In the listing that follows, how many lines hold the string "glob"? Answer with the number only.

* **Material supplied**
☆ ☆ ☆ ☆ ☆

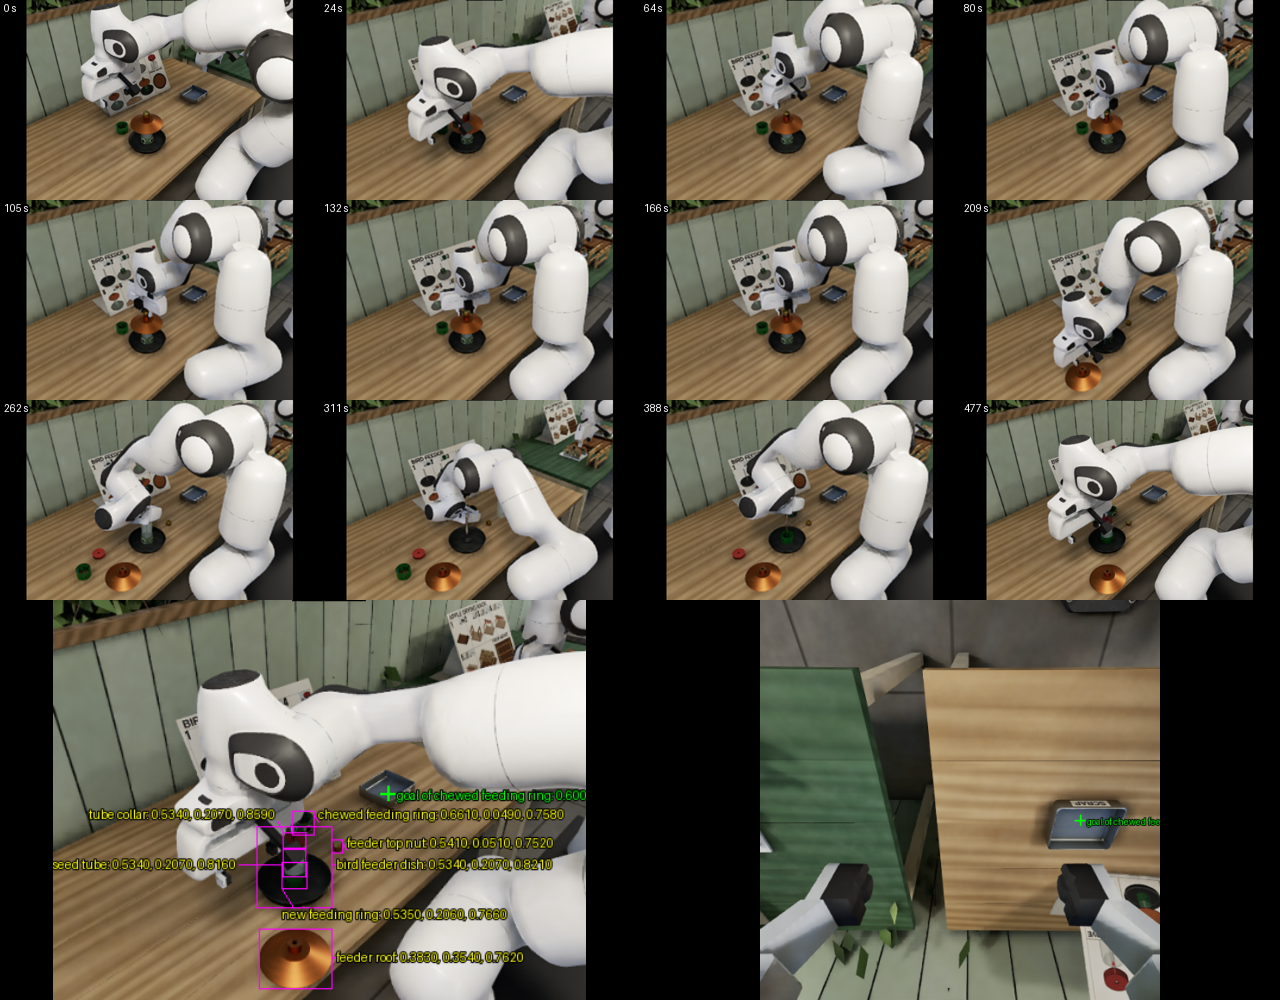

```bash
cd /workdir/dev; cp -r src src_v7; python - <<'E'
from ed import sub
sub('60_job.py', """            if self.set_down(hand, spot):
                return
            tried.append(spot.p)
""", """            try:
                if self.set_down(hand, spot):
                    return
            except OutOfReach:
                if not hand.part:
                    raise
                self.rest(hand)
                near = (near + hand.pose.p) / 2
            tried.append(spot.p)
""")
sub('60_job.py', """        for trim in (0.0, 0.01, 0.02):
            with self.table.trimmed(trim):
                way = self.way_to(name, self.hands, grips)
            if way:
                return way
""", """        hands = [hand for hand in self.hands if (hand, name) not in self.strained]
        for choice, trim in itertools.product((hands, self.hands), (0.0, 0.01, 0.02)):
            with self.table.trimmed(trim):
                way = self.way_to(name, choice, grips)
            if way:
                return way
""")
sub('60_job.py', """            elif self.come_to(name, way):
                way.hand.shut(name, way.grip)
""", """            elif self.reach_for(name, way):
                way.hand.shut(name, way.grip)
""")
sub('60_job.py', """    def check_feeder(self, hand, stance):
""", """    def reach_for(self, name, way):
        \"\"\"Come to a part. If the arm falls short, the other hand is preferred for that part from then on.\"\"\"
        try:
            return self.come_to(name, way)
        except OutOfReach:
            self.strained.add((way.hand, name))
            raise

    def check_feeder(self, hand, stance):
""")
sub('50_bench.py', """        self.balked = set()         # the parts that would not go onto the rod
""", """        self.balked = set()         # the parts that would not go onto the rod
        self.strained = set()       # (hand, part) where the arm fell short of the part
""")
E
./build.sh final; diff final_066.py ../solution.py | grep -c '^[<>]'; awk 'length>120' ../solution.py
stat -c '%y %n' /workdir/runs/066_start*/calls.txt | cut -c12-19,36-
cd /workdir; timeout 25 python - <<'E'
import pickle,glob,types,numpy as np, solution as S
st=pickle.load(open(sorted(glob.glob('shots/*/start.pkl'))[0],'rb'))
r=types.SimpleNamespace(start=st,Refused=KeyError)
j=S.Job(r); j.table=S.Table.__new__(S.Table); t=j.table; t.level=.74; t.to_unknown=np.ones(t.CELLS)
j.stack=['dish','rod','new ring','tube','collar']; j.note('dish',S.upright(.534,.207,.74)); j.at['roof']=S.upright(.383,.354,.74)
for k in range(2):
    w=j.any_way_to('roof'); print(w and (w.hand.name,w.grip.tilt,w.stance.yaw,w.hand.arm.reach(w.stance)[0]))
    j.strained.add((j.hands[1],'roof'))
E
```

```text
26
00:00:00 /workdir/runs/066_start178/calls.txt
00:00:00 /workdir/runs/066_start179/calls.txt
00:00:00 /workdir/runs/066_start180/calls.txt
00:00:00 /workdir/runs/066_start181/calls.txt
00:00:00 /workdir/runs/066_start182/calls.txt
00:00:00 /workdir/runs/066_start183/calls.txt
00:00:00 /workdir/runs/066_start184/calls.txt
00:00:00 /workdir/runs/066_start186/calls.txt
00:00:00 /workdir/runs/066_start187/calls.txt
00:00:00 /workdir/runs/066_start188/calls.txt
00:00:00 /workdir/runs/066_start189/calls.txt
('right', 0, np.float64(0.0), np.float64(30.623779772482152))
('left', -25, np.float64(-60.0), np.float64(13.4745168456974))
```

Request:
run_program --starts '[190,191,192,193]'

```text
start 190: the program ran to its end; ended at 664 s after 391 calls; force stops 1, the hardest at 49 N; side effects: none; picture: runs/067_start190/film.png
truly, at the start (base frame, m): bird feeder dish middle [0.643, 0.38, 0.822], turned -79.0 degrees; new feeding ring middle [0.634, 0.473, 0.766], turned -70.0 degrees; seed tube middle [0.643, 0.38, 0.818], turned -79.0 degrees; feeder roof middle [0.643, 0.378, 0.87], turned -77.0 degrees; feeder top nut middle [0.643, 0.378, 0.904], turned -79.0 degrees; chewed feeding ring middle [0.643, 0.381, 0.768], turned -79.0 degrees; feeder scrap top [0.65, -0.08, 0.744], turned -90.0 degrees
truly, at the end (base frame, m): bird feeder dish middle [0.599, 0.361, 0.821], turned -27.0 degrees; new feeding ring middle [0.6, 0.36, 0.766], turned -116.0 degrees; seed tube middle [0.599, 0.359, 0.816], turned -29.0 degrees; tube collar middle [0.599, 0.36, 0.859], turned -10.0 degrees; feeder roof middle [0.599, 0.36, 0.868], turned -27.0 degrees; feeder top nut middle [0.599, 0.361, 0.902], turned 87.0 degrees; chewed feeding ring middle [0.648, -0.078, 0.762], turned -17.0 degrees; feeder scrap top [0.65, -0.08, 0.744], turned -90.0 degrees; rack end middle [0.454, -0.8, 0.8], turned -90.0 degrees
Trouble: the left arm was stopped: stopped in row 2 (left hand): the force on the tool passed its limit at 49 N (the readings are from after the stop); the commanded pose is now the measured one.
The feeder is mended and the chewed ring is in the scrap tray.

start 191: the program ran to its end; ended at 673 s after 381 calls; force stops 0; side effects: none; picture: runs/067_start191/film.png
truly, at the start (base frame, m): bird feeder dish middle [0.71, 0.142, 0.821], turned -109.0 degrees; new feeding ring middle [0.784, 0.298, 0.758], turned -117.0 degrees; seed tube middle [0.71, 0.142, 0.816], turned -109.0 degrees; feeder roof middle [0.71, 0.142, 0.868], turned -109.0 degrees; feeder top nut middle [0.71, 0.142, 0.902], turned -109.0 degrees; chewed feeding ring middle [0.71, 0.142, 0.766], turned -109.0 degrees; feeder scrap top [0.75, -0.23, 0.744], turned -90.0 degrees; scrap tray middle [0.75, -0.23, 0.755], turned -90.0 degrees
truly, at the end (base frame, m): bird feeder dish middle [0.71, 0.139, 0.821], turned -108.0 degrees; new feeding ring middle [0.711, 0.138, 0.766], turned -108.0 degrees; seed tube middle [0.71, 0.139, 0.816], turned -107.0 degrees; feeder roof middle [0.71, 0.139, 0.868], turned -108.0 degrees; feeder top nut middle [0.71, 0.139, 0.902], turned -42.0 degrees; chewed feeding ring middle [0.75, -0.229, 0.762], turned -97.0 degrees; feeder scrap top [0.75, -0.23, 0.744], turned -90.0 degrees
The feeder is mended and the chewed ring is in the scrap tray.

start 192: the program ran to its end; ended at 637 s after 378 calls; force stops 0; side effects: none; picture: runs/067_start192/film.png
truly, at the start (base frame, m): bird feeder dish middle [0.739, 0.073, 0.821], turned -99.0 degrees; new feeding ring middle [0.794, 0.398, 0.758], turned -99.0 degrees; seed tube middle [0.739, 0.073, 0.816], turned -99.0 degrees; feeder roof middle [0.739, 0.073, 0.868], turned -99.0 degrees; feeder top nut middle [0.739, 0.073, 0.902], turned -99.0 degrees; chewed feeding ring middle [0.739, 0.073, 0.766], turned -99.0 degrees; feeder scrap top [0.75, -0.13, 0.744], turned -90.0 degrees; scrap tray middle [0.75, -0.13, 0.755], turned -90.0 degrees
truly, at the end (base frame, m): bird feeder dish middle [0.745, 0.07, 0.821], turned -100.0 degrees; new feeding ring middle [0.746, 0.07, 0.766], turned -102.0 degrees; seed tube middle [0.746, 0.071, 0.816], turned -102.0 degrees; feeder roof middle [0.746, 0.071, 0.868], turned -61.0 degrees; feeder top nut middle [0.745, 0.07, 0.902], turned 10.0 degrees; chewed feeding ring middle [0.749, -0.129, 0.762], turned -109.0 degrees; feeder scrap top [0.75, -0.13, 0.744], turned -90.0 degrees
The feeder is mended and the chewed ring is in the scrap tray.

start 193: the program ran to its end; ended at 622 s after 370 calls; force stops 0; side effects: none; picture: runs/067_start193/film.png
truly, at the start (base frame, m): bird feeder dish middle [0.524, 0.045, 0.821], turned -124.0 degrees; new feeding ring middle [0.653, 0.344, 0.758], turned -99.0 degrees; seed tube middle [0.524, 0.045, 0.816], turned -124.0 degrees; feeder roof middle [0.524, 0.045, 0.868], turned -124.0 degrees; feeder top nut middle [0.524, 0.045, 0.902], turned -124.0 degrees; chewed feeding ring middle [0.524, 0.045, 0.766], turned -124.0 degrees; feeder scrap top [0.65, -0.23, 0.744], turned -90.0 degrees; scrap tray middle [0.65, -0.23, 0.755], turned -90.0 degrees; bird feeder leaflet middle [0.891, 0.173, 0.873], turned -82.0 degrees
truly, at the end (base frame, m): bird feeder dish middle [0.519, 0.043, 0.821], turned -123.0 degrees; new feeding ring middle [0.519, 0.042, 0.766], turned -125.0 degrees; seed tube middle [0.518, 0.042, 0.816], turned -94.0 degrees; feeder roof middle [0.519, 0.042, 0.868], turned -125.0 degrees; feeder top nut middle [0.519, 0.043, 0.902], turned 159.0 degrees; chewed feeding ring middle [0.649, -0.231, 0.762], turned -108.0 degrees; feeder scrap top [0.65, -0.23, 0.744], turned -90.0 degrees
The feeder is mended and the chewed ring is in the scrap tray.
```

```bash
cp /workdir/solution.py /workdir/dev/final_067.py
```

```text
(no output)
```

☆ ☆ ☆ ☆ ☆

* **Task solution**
2